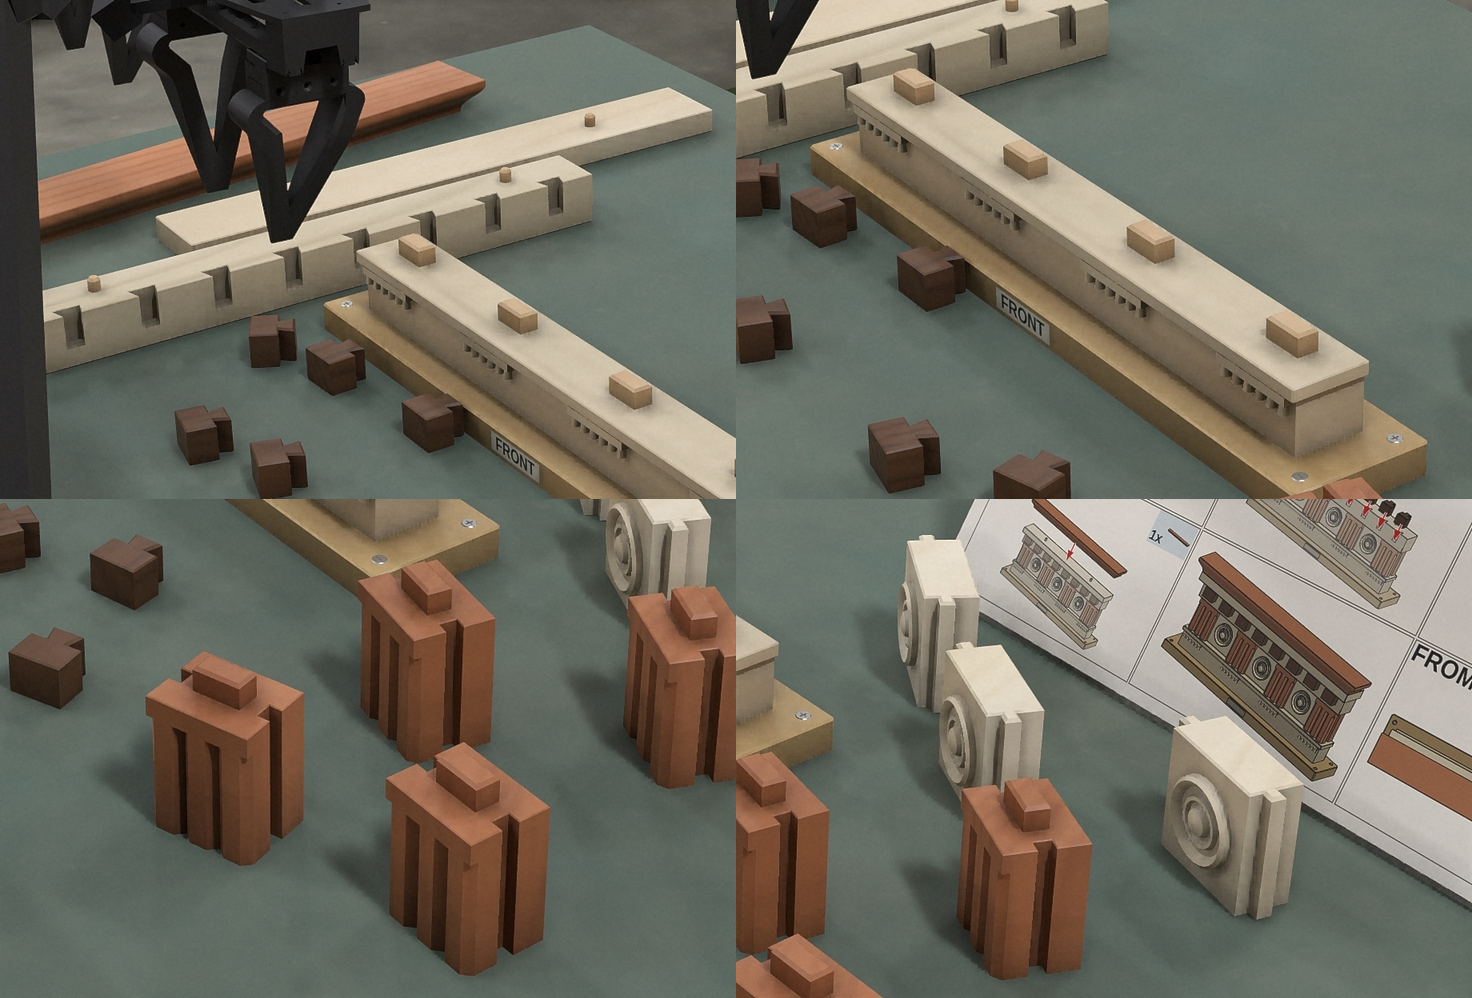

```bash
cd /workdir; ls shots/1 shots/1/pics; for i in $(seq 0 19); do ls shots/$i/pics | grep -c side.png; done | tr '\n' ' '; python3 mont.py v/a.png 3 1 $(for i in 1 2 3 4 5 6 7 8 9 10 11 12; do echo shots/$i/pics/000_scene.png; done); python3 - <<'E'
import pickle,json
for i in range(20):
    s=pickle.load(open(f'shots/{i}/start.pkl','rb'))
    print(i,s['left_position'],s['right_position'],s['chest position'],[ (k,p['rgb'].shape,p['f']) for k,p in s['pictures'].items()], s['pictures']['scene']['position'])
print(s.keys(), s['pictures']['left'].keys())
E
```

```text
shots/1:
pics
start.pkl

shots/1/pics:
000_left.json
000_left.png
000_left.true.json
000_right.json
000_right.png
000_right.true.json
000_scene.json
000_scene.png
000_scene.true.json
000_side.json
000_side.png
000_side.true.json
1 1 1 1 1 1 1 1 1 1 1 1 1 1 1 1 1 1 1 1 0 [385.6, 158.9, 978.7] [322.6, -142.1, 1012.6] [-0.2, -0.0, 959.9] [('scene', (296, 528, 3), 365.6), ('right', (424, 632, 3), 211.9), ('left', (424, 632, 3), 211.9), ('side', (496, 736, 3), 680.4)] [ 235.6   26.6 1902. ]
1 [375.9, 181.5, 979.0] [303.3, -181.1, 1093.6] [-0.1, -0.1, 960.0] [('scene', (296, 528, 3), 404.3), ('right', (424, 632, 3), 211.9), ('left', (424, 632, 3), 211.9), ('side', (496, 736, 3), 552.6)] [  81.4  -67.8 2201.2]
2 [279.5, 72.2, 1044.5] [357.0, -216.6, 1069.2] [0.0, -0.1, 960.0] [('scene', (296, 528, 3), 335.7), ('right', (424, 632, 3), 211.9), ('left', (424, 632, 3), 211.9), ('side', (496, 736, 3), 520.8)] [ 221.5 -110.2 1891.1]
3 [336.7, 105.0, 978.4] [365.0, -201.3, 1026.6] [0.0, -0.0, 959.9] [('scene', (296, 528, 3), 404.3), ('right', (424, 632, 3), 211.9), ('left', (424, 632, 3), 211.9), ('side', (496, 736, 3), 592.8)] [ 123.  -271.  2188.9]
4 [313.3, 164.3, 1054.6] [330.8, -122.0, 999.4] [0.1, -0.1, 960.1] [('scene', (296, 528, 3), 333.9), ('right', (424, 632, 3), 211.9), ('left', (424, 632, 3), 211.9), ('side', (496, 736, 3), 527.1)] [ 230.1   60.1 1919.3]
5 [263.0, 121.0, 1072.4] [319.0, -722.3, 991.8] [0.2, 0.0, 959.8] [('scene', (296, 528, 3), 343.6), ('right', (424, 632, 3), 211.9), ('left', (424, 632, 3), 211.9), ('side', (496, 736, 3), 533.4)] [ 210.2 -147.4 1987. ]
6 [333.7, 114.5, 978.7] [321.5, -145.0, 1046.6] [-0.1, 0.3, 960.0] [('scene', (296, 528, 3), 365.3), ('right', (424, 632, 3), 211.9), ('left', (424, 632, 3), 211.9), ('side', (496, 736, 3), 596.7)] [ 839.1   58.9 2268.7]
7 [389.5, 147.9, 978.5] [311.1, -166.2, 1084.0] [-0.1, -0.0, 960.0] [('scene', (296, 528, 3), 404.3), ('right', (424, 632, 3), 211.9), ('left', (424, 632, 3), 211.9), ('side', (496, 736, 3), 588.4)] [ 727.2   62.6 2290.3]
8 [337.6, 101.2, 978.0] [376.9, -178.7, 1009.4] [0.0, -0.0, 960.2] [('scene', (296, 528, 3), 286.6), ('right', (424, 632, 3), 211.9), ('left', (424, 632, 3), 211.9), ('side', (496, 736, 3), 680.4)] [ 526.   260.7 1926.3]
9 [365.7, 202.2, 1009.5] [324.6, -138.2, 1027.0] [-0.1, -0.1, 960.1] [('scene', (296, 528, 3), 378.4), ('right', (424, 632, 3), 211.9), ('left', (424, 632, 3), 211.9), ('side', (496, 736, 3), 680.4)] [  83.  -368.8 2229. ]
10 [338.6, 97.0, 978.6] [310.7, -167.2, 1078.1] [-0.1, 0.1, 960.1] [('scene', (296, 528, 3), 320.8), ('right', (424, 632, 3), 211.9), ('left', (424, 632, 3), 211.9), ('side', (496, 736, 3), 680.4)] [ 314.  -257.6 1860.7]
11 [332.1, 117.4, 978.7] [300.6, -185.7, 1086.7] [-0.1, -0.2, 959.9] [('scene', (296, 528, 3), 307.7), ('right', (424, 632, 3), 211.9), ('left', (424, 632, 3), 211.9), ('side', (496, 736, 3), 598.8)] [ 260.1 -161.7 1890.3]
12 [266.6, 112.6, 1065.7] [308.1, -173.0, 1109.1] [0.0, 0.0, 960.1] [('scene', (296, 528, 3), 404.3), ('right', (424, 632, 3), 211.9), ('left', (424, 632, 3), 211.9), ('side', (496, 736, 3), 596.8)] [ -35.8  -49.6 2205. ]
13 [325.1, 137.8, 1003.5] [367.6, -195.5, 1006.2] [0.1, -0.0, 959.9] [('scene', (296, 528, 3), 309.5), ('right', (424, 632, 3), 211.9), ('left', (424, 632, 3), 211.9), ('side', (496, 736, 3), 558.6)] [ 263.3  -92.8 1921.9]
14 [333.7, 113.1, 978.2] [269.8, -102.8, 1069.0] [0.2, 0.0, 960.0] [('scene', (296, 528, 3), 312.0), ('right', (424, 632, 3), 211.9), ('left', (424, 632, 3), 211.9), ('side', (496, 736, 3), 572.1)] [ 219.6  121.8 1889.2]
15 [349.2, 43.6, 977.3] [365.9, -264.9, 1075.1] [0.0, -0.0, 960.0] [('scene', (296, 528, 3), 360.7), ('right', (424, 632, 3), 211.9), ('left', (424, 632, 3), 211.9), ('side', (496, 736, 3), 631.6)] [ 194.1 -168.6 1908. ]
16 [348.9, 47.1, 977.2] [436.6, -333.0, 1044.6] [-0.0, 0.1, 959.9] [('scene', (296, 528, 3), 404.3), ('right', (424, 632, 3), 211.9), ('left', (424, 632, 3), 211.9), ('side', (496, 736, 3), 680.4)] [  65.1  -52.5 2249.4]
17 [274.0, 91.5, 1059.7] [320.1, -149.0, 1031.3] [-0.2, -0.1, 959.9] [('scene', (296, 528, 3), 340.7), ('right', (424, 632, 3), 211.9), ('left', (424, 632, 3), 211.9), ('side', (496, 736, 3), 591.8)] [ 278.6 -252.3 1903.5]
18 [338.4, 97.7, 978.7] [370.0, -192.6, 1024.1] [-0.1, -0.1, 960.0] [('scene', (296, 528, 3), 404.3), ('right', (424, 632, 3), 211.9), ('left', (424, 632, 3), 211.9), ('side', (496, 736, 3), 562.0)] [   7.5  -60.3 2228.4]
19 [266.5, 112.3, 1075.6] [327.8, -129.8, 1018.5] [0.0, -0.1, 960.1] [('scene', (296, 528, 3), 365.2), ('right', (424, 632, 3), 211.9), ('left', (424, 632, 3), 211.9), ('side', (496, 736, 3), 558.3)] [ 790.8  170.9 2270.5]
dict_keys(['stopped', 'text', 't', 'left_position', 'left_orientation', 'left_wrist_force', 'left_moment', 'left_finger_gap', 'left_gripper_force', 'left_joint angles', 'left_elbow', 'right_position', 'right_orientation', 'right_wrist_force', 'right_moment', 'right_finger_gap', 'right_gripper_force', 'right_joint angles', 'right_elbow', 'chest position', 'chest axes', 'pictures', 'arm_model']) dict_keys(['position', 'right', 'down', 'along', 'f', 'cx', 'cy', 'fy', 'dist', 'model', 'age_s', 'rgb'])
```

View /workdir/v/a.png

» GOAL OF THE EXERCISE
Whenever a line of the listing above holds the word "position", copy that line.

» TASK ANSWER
    print(i,s['left_position'],s['right_position'],s['chest position'],[ (k,p['rgb'].shape,p['f']) for k,p in s['pictures'].items()], s['pictures']['scene']['position'])
dict_keys(['stopped', 'text', 't', 'left_position', 'left_orientation', 'left_wrist_force', 'left_moment', 'left_finger_gap', 'left_gripper_force', 'left_joint angles', 'left_elbow', 'right_position', 'right_orientation', 'right_wrist_force', 'right_moment', 'right_finger_gap', 'right_gripper_force', 'right_joint angles', 'right_elbow', 'chest position', 'chest axes', 'pictures', 'arm_model']) dict_keys(['position', 'right', 'down', 'along', 'f', 'cx', 'cy', 'fy', 'dist', 'model', 'age_s', 'rgb'])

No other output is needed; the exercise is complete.